A maioria das mortes foi cometida por policiais militares. Na corporação, é o 1º Batalhão de Choque, a Rota, o responsável pela maior quantidade de óbitos de suspeitos, com 58 em 2017. Na sequência, com 21 casos, vem o 41º Batalhão, de Santo André, e o 16º, do Rio Pequeno, com 18 vítimas.

O relatório traz 14 recomendações para a Secretaria da Segurança e para o Governo do Estado. Entre elas, está a reativação da Comissão Especial para a Redução da Letalidade, o fortalecimento da cultura de policiamento preventivo e comunitário, difusão da filosofia do método Giraldi, além da criação de uma disciplina sobre estereótipos de suspeitos e discriminação social e racial nas academias de polícia.
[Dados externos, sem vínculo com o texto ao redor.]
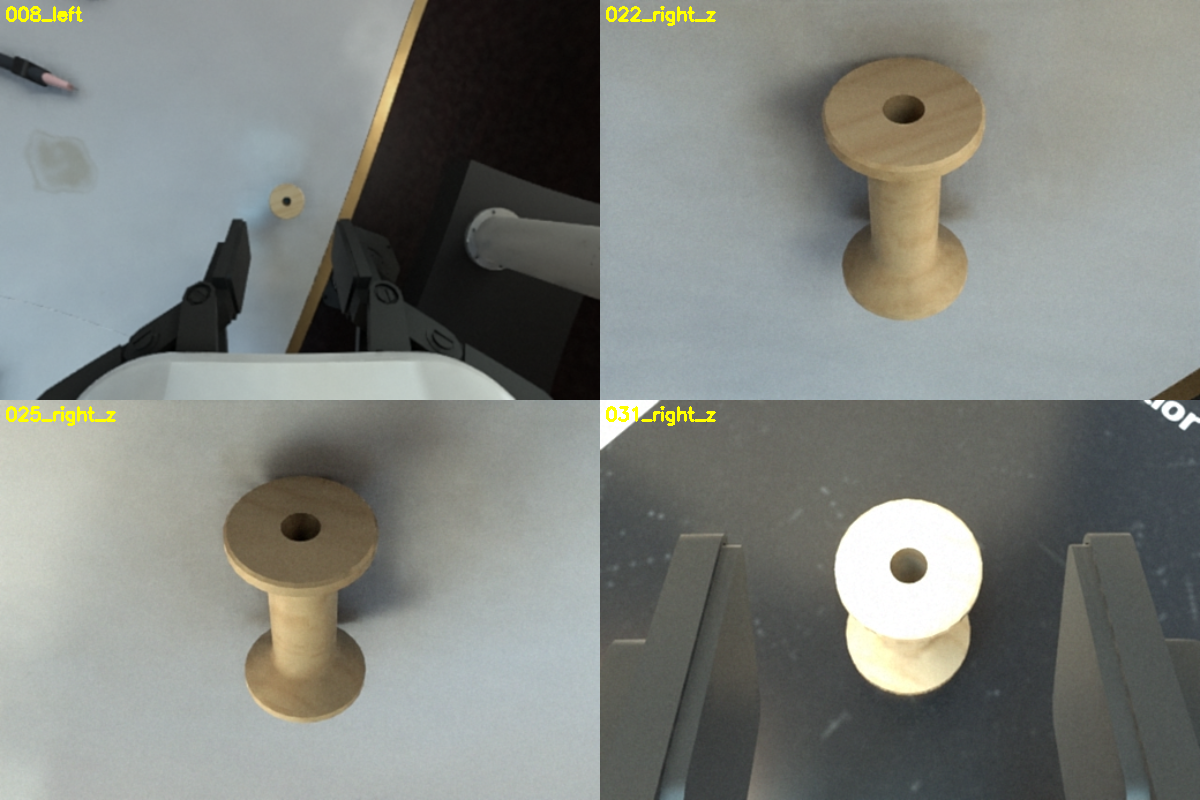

A maior parte dos casos entre os agentes estatais foram cometidos pela Polícia Militar. Após quedas em 2010, 2011 e 2013, a partir de 2014 a PM retoma um grau de letalidade que nos dois anos seguintes ficaria acima do patamar dos 800 casos, atingindo pela segunda vez em 16 anos a marca de mais de 900 casos em 2017. Apesar de o maior número ter sido cometido por agentes em serviço, tem crescido nos últimos anos as mortes cometidas por policiais de folga.

Letalidade caiu no primeiro semestre

Os dados do primeiro semestre de 2018 indicam queda da letalidade. Policiais do Estado de São Paulo mataram 415 pessoas em confrontos no primeiro semestre deste ano, queda de 9,5% em relação ao mesmo período do ano passado. No mesmo período, 27 policiais morreram, menor número de vitimização desde 2001.

Corte no bônus não foi aplicado

O secretário da Segurança Pública de São Paulo, Mágino Alves Barbosa Filho, decidiu deixar de aplicar um desconto previsto no bônus pago a policiais civis, militares e peritos em caso de alta nas mortes cometidas por esses agentes, como revelou o jornal O Estado de S. Paulo em maio.

Mesmo com a letalidade policial recorde constatada em 2017, em todos os trimestres Mágino tomou a decisão de que a redução de até 20% no bônus trimestral, cujo valor total pode chegar a R$ 2 mil para cada policial, não seria aplicada em razão de um suposto “novo paradigma no comportamento criminal”: os bandidos estariam atuando com mais violência e usando fuzis, por exemplo, com maior frequência.